Omagio a Eikoh Hosoe, de Cicchine

quarta-feira, 25 de abril de 2012

Descoberta

-Já acabou?
-O quê?
-Esse pesadelo horrível. Acabou?
-Mas de que pesadelo está falando? Está louco?
-Não. Está tudo fora de seu lugar, tudo está horrível, tudo é feio e cheira mal, nada tem cor, nada parece doce, monstros terríveis batem a minha porta e me ligam. É um pesadelo dos piores que existem e você está dentro dele também, só não sei quem sonha com quem.
-Ó, doce amigo. Isso que você chama de pesadelo os outros - aqueles mesmos que tem chamam de louco - chamam de vida. É assim que o mundo é, é assim que a vida está. Peço-lhe sinceras desculpas por ser eu aquele que te tira da sua loucura e te mostra que você não irá acordar do pesadelo, porque ele é realidade.
-Mas como? Isso não pode ser vida! Eu li certa vez em um livro, um livro bonito, e lá a vida não era assim, era colorida, era bonita, tinha som, cheiro e alegria.
-Poderá talvez ganhar sua cor um dia, mas o que a gente chama de vida por aqui não é isso. As estórias dos livros por muitas vezes mentem pra fazer a gente sorrir um pouco.

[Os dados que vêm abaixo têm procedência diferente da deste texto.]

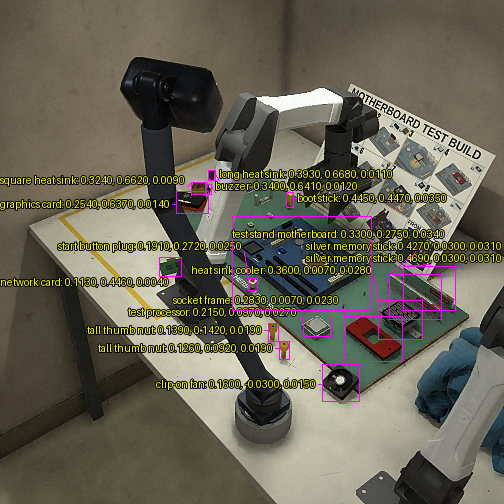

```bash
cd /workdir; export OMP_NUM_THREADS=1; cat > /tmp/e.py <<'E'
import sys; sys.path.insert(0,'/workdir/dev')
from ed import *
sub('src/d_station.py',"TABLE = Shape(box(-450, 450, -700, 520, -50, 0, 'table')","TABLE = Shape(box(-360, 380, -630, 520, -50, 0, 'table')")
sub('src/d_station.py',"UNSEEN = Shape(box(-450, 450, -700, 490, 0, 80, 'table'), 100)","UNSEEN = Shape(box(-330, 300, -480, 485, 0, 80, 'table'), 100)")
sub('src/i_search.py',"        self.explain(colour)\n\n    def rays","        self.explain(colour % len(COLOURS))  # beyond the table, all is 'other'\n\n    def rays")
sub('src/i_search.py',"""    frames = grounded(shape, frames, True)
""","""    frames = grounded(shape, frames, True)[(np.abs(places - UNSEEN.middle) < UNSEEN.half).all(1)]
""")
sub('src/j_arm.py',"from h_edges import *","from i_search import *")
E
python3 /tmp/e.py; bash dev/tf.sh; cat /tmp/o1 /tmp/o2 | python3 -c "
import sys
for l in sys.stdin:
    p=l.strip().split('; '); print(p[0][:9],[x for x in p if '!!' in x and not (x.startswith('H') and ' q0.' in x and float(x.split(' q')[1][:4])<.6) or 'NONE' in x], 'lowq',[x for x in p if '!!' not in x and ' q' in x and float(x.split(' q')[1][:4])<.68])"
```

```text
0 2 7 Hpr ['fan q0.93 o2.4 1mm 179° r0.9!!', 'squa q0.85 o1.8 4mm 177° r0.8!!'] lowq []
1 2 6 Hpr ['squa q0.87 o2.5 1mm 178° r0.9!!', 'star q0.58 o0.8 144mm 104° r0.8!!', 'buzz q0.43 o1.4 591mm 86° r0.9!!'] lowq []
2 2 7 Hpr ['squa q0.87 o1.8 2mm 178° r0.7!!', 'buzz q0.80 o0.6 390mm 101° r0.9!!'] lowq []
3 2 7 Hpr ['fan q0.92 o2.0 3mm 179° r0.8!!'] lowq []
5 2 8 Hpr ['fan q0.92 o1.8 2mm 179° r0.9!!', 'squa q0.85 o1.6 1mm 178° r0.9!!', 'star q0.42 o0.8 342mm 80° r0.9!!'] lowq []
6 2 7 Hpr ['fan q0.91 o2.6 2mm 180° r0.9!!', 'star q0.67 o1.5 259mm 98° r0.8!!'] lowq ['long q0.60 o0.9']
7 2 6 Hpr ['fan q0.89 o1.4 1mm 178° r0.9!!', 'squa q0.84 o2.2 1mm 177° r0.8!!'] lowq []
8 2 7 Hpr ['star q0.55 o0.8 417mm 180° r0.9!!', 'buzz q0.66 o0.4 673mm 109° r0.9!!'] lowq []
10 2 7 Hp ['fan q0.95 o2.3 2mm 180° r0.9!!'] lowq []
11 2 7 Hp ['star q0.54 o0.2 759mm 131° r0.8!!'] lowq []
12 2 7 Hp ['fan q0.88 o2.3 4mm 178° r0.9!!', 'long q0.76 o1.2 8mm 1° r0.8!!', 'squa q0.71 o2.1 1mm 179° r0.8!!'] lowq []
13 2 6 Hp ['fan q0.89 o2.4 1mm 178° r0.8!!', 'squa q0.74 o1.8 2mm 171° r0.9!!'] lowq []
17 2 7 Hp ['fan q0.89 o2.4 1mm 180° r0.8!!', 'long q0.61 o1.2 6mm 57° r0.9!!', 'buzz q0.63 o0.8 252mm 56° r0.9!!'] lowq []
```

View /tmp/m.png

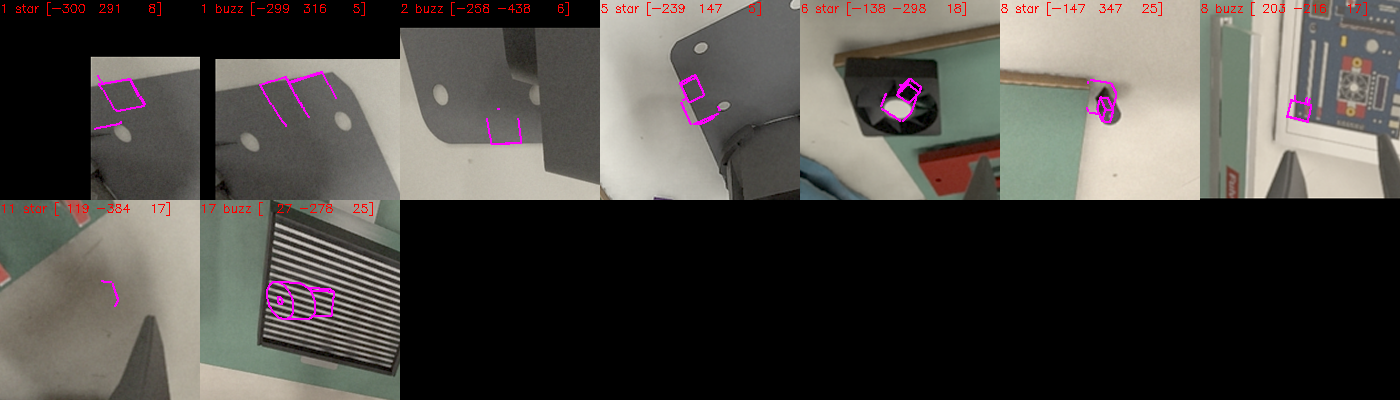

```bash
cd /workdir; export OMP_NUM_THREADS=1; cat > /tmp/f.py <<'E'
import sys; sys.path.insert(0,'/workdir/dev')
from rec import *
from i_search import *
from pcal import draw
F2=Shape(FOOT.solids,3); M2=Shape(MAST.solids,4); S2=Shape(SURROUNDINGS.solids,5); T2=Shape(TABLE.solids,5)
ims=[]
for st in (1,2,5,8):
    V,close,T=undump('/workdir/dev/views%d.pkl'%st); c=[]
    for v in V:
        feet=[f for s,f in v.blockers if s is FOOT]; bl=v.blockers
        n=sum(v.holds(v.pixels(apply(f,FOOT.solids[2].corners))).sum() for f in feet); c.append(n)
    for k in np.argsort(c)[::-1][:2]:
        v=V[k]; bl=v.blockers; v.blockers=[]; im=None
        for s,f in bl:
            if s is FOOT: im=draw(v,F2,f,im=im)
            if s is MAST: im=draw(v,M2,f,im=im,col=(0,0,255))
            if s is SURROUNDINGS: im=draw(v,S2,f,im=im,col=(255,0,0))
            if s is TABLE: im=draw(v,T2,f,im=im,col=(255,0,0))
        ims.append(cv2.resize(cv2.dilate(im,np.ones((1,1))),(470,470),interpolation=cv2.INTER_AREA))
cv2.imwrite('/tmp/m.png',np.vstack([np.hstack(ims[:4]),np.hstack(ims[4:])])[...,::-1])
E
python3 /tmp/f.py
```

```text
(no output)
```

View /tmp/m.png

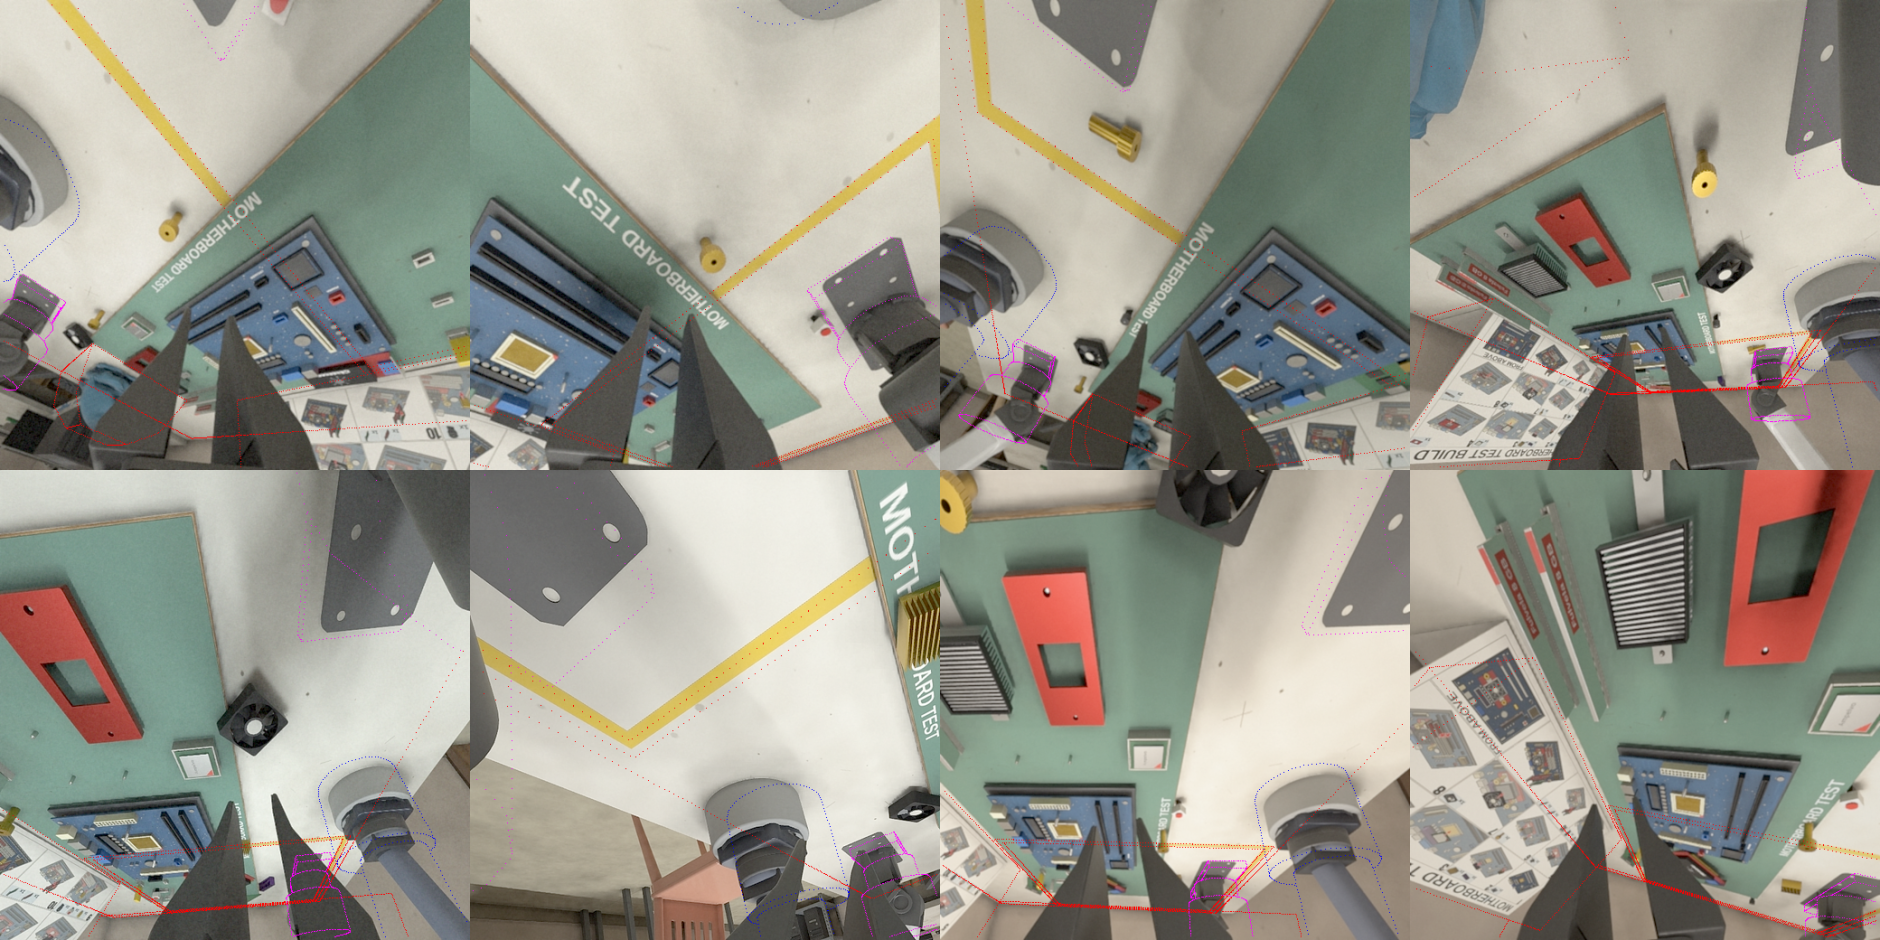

Ele sentou-se no canto, fechou os olhos e desejou profundamente que voltasse ao mundo como o livro lhe contou. Mas isso não aconteceu e seus olhos encheram-se de lágrimas para sempre.

Os caminhos

Dos caminhos que eu fiz, recordo-me de pedras, de flores, céus azuis e cinzas, tropeços, sangue escorrendo e sorriso no rosto.

Acharia eu, as mesmas pedras, se fizesse os mesmos caminhos? Ou as pedras que eu encontrei um dia estão agora menores (ou maiores)? As pedras existiam mesmo ou o que existia era a minha percepção das pedras?

Fazer o caminho de volta, poderia torna-lo menos doloroso, já que conheço todas as pedras e flores daquele caminho. Lembro-me em que ponto bati a cabeça até sangrar naquela pedra por orgulho, em que ponto matei uma bela flor por vaidade, no lugar em que chovendo, me deixei cegar pela água e não aproveitei a beleza de um arco-íris; ainda conheço aquela curva que me fez errar o caminho por sedução e o campo de flores do campo em que refresquei a minha alma cansada. Mas a minha percepção não é a mesma que eu tenho quando fiz aquele caminho. Aquela que fez o caminho, não é esta de agora.

As flores de agora podem não ter tanto cheiro, do mesmo jeito que outro jardim pode ser tão colorido, belo e cheiroso agora; a chuva que me cegou, talvez agora acalme meu coração e a enorme pedra em que minha cabeça sangrou, talvez agora esteja pequena e frágil. Como haveria eu de achar que o caminho é o mesmo, se o caminhante não é?

Já nem sei se queria fazer o mesmo caminho por facilidade ou se para testar se realmente aprendi as lições, já que errar os mesmos erros não parece lá muito inteligente. Ir atrás dos mesmos erros que estão no mesmo caminho parece não ser inteligente também.  Talvez seja medo do caminho novo.

O desconhecido causa medo. Quem é que me prova que o novo caminho terá sorrisos e não apenas lágrimas? Quem é que me diz que da escuridão inicial terei alguma luz a frente? Quem me mostra que o jardim florido deste caminho não secará ao fim da primavera? Quem me dirá se a chuva é do tamanho que meus ombros aguentam? Quem me indicará uma direção quando a encruzilhada teimar em aparecer outra vez?

De todas as dúvidas, só ficam algumas certezas que me levam a frente, no caminho novo porque o velho já tem esse nome para avisar que é passado: a beleza do caminho é incerta, a de quem caminha é que não pode ser.